When there’s no structured, safe opportunity to share honest feedback, they leave quietly — and management never gets to see the full picture. Instead, they assume the issue was money, or a better offer, or just one of those things.
But underneath the surface, the real reasons are usually far more telling:
- Poor communication or unclear expectations
- Lack of recognition or development
- Frustration with management style
- Burnout from unrealistic workloads
- Feeling unseen or undervalued
These are fixable problems — but only if you know they exist.
💷 The Real Cost of Losing (and Replacing) People
Let’s look at the numbers.
Replacing a full-time employee can cost between 6 and 9 months of their annual salary when you account for recruitment, training, and the productivity dip as new hires get up to speed.
But that’s only the financial cost. The cultural cost is often higher:
- Morale suffers when good colleagues leave.
- Remaining staff question their own position.
- Institutional knowledge disappears overnight.
A single unexamined resignation can create a ripple effect, prompting others to start looking elsewhere.
🗣️ What a Good Exit Interview Looks Like
A good exit interview isn’t a form — it’s a conversation.
To be meaningful, it needs three things: trust, structure, and follow-through.
- Create psychological safety
Have someone neutral — ideally from HR or an external consultant — conduct the interview. Employees need to know their honesty won’t harm anyone or anything. - Ask open, specific questions
Instead of “Why are you leaving?” ask:- “What would have made you stay?”
- “How well do you feel your work was recognised?”
- “Were there any barriers that made your job harder than it needed to be?”

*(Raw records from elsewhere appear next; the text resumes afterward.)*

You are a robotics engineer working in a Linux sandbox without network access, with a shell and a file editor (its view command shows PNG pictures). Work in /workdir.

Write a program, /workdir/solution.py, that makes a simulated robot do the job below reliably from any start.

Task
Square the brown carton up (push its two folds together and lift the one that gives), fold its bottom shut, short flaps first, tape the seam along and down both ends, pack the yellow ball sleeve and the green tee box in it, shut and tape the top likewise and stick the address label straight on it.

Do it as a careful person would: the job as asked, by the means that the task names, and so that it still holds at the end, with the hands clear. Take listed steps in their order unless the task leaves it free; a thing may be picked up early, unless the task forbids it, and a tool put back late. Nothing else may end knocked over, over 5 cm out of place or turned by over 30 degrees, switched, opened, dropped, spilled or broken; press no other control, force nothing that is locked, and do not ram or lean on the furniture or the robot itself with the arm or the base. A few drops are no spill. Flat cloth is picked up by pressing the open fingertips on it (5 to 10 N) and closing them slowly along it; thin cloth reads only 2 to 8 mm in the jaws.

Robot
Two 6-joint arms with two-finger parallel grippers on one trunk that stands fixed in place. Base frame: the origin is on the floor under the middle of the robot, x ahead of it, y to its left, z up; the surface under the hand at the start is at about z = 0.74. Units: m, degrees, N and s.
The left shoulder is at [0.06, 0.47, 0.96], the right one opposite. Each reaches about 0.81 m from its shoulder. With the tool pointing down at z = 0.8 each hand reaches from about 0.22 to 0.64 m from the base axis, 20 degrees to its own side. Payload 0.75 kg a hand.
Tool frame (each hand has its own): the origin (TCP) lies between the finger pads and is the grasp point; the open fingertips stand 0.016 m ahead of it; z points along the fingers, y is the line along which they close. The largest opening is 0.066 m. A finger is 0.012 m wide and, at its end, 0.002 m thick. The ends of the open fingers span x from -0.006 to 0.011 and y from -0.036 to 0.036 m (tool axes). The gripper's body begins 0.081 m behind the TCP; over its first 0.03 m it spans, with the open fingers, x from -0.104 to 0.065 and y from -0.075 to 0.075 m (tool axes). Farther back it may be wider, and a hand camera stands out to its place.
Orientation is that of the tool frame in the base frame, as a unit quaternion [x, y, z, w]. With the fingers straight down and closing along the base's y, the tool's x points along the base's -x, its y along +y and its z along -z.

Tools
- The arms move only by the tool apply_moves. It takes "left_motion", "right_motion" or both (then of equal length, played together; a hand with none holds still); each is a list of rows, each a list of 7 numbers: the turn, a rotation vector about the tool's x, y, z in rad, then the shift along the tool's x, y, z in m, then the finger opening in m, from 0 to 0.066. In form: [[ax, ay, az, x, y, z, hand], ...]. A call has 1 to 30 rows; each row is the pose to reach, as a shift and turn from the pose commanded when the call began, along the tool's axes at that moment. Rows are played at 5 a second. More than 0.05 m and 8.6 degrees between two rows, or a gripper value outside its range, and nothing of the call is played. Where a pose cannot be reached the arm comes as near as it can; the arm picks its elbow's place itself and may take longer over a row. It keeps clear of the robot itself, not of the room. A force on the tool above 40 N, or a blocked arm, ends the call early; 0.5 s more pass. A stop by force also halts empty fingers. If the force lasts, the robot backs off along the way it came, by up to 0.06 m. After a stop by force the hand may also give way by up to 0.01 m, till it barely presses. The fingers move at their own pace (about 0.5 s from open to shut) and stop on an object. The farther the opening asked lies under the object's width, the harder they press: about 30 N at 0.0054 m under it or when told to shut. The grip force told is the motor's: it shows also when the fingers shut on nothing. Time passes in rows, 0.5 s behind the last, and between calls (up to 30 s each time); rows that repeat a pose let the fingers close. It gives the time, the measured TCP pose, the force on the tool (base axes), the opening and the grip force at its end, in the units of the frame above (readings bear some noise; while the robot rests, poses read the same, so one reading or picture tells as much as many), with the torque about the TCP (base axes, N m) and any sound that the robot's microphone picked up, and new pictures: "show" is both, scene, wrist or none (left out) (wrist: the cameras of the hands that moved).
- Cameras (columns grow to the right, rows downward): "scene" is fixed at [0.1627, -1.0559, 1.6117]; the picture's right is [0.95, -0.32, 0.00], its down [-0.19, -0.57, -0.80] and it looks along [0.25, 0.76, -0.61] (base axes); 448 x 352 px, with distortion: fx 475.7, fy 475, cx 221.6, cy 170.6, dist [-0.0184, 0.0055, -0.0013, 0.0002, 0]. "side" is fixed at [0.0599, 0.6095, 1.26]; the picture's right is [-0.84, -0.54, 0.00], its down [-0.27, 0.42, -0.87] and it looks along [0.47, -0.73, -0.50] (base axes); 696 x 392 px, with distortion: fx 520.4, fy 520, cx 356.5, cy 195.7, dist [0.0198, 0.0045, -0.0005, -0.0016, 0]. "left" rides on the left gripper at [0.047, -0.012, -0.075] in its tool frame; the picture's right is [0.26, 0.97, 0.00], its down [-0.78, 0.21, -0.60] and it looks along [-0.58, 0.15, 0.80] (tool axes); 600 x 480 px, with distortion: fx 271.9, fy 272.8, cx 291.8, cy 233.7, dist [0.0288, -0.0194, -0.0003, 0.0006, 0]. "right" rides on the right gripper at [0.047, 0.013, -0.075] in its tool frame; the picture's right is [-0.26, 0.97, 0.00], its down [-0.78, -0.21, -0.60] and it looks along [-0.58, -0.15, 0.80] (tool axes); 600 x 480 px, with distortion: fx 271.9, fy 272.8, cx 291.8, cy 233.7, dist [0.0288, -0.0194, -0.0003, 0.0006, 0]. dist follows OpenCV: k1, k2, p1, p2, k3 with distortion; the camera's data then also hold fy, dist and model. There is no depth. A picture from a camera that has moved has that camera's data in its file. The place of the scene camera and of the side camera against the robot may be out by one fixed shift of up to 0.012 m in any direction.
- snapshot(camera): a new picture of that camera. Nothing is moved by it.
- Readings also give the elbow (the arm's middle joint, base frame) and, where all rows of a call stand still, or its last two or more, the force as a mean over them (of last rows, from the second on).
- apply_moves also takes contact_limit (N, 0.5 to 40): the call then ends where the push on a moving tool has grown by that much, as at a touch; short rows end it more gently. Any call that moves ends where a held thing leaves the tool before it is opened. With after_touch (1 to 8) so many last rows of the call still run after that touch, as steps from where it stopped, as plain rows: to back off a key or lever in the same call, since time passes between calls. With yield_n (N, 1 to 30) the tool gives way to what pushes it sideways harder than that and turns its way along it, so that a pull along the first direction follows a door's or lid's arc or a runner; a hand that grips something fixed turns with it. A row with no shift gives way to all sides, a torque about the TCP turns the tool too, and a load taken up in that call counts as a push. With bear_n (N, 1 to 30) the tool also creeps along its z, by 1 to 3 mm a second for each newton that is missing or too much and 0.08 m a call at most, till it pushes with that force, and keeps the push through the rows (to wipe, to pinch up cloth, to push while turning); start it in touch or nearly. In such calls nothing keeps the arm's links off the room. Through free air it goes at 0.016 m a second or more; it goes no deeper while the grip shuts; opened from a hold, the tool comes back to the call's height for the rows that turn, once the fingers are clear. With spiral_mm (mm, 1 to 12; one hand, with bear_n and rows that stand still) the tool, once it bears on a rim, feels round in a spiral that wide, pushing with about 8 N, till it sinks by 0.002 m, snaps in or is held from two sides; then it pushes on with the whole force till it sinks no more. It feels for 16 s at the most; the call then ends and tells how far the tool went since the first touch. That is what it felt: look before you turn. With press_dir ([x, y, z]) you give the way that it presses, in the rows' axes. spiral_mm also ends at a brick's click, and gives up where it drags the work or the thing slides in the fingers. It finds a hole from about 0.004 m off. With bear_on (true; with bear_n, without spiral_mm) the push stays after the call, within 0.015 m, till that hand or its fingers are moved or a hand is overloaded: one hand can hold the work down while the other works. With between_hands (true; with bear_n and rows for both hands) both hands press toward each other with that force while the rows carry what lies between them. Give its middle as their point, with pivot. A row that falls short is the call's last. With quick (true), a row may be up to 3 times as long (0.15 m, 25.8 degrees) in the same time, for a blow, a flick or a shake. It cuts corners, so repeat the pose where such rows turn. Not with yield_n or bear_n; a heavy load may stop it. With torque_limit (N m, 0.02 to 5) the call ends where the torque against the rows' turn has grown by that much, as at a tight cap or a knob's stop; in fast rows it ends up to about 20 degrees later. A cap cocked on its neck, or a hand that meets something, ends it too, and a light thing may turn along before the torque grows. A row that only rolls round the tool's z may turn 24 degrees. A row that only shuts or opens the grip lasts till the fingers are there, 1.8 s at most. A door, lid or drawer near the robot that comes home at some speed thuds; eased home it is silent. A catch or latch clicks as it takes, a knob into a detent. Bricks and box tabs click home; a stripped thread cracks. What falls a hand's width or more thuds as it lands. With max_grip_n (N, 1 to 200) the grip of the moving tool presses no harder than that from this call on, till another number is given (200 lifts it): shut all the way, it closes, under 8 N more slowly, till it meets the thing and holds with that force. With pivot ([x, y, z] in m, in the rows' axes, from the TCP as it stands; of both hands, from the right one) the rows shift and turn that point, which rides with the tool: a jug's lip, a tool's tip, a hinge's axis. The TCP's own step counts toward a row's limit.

- “What advice would you give your successor?”
- Act on what you learn
Nothing damages credibility faster than asking for feedback and doing nothing with it. Even small visible changes show that leadership listens and cares.
🌱 Turning Departures into Growth
Handled thoughtfully, exit interviews can do more than explain departures — they can strengthen retention.
Patterns emerge. Trends surface. Managers learn where communication has broken down or where workloads have become unsustainable.
When feedback leads to visible change, remaining employees notice. It sends a clear message:
“Your voice matters — even when you’ve chosen to move on.”
That message, repeated consistently, builds trust. And trust, once established, is what keeps your best people where they are.
✏️ Final Thought
After more than 20 years in recruitment, I’ve learned that people rarely leave for one big reason — they leave because of a hundred small ones that were never addressed.
Exit interviews can’t fix the past, but they can prevent the same story from repeating itself. And that’s an investment no employer can afford to ignore.